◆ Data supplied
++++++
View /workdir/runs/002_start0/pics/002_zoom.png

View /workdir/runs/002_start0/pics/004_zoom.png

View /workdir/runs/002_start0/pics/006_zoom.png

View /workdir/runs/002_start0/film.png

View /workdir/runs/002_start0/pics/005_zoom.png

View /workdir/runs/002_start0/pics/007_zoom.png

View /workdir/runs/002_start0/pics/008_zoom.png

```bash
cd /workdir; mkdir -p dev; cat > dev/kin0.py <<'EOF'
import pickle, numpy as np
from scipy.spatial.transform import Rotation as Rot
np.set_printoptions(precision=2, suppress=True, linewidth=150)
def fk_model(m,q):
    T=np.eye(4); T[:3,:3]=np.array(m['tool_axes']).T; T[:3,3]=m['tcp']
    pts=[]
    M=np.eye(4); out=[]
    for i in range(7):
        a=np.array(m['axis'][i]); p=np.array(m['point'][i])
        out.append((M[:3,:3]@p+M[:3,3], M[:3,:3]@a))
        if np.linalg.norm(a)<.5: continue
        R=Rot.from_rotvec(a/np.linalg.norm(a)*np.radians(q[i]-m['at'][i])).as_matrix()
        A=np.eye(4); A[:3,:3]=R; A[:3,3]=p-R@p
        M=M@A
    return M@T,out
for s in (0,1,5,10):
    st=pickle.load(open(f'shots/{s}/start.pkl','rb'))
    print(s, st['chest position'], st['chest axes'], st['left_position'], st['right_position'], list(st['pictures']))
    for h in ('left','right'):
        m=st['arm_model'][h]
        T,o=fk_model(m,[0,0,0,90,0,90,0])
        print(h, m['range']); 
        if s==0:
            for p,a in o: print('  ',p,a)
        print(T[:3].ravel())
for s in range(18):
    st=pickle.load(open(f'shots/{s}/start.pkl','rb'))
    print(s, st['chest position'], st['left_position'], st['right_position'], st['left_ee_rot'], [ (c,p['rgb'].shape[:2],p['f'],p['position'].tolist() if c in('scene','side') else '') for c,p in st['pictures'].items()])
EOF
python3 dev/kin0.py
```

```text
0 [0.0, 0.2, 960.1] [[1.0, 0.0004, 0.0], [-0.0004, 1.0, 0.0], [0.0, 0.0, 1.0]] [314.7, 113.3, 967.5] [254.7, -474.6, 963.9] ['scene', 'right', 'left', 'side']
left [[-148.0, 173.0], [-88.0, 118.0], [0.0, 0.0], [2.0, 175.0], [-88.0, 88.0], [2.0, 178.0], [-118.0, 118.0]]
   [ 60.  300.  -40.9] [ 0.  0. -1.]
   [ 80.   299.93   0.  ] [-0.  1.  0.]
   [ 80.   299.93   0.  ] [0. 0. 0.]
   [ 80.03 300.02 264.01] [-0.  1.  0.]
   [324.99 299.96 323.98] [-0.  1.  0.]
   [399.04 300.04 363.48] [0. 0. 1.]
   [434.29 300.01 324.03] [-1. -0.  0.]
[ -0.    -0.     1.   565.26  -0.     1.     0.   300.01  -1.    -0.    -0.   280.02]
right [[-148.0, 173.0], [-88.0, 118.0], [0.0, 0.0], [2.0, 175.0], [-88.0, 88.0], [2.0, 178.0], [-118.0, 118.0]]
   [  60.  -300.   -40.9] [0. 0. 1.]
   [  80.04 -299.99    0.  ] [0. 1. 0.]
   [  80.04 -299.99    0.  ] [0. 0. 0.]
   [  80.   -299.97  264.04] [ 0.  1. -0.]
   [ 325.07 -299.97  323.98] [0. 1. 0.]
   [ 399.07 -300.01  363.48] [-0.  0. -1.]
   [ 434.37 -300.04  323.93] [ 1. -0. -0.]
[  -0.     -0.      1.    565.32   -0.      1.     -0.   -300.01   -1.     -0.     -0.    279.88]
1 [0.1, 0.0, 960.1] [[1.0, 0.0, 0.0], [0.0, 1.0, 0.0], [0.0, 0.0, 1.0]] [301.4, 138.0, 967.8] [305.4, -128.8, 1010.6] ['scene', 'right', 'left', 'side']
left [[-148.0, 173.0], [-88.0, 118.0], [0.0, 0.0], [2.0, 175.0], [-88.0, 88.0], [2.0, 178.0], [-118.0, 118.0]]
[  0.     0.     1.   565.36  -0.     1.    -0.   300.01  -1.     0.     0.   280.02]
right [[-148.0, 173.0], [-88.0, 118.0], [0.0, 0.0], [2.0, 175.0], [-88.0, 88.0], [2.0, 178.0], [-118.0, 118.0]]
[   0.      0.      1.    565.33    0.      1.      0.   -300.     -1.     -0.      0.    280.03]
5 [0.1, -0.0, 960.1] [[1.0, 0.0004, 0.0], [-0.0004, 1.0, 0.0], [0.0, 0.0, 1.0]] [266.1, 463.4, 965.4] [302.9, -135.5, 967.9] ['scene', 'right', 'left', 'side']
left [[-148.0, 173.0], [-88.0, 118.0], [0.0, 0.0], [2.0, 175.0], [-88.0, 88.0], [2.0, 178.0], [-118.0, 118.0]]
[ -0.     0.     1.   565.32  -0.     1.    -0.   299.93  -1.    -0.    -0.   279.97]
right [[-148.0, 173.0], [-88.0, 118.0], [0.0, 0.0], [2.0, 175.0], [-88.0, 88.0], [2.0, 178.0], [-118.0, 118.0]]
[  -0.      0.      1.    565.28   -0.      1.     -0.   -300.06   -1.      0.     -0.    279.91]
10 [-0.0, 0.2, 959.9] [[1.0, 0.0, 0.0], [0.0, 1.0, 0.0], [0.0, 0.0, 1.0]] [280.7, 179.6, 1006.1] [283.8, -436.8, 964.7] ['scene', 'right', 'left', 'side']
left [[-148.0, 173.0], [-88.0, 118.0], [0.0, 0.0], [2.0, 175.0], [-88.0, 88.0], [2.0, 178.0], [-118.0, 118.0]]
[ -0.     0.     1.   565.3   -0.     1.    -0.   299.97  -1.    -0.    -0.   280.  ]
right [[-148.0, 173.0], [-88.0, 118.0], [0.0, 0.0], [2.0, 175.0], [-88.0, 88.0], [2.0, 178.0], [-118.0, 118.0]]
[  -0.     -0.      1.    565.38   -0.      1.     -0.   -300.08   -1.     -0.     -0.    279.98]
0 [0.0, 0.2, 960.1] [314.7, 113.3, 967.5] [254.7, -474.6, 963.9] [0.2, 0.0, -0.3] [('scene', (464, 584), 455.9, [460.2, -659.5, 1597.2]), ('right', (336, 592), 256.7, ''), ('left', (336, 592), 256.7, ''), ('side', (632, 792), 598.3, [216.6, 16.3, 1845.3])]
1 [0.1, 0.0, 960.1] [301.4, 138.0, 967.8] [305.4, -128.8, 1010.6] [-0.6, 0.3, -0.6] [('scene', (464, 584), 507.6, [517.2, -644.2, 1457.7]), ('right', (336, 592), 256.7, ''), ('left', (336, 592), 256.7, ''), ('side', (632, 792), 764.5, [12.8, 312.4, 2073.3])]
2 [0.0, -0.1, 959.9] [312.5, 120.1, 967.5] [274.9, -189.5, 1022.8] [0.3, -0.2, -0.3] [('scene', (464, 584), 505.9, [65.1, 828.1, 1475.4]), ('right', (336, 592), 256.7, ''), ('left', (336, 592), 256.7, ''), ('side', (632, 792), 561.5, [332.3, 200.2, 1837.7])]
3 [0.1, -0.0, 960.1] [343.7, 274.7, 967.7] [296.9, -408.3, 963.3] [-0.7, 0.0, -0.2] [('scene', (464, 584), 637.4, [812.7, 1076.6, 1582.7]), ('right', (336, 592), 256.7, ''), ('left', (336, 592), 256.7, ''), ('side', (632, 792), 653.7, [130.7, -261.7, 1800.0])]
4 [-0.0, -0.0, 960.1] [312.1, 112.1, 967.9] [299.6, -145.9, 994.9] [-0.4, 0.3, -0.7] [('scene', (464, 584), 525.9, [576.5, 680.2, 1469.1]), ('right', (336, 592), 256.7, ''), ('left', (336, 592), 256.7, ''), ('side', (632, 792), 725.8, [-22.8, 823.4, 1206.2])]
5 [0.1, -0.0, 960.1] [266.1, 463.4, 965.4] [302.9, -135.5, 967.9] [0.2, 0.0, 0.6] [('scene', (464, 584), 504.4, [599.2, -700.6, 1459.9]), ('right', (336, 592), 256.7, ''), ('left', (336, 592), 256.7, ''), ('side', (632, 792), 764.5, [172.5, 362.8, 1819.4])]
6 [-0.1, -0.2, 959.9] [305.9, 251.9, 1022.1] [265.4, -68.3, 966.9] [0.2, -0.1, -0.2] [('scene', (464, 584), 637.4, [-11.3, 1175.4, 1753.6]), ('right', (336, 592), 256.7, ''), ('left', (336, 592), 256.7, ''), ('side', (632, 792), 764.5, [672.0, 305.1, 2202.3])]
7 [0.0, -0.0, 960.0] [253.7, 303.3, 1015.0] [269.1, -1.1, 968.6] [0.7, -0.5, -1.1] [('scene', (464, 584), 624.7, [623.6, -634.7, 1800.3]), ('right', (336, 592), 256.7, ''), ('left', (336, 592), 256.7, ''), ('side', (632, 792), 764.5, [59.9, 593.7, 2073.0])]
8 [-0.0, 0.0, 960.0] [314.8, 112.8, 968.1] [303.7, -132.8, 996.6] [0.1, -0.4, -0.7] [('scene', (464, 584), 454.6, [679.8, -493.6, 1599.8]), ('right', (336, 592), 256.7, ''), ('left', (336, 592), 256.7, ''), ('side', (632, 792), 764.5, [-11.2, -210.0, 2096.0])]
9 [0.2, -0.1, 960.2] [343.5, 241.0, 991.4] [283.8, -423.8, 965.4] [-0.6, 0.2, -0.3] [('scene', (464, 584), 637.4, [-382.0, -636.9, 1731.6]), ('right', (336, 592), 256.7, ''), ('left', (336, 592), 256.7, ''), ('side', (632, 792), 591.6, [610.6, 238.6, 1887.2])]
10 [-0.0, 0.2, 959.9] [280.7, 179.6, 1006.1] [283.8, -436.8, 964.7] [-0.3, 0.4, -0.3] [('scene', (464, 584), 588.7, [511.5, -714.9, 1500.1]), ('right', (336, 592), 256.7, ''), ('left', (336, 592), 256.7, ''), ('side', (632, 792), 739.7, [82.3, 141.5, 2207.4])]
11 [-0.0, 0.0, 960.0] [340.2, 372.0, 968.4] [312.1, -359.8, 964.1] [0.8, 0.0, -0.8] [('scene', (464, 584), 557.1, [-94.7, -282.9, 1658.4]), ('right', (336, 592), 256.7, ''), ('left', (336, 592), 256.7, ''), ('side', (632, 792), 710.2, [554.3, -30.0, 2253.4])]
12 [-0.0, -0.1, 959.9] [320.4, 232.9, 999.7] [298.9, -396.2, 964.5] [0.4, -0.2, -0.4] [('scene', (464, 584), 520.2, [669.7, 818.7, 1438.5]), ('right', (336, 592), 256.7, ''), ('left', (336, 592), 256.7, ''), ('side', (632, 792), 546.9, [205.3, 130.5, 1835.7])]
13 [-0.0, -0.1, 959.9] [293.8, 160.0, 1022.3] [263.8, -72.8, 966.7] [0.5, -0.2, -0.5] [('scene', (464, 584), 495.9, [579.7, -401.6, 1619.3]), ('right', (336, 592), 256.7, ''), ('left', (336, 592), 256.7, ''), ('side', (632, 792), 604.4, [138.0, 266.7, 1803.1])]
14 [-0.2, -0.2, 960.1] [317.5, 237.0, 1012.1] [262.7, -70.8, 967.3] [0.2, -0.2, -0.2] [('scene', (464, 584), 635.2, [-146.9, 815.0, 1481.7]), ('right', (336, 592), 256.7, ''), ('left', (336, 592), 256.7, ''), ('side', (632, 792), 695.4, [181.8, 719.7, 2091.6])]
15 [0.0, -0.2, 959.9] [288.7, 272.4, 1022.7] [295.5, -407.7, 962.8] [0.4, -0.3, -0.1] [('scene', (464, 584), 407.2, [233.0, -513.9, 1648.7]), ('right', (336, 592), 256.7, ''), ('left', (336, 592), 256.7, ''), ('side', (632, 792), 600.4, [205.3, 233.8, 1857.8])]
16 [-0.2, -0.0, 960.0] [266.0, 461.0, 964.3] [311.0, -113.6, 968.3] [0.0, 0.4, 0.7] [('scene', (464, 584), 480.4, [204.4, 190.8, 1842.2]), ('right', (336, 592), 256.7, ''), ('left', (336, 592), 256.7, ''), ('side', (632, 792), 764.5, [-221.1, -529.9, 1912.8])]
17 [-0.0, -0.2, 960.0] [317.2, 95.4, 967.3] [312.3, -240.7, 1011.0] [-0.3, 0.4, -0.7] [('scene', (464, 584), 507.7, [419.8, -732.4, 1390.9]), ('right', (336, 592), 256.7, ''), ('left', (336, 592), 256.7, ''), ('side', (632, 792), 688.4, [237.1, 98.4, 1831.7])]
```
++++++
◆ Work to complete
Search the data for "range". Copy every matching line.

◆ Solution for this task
    for i in range(7):
        print(h, m['range']); 
for s in range(18):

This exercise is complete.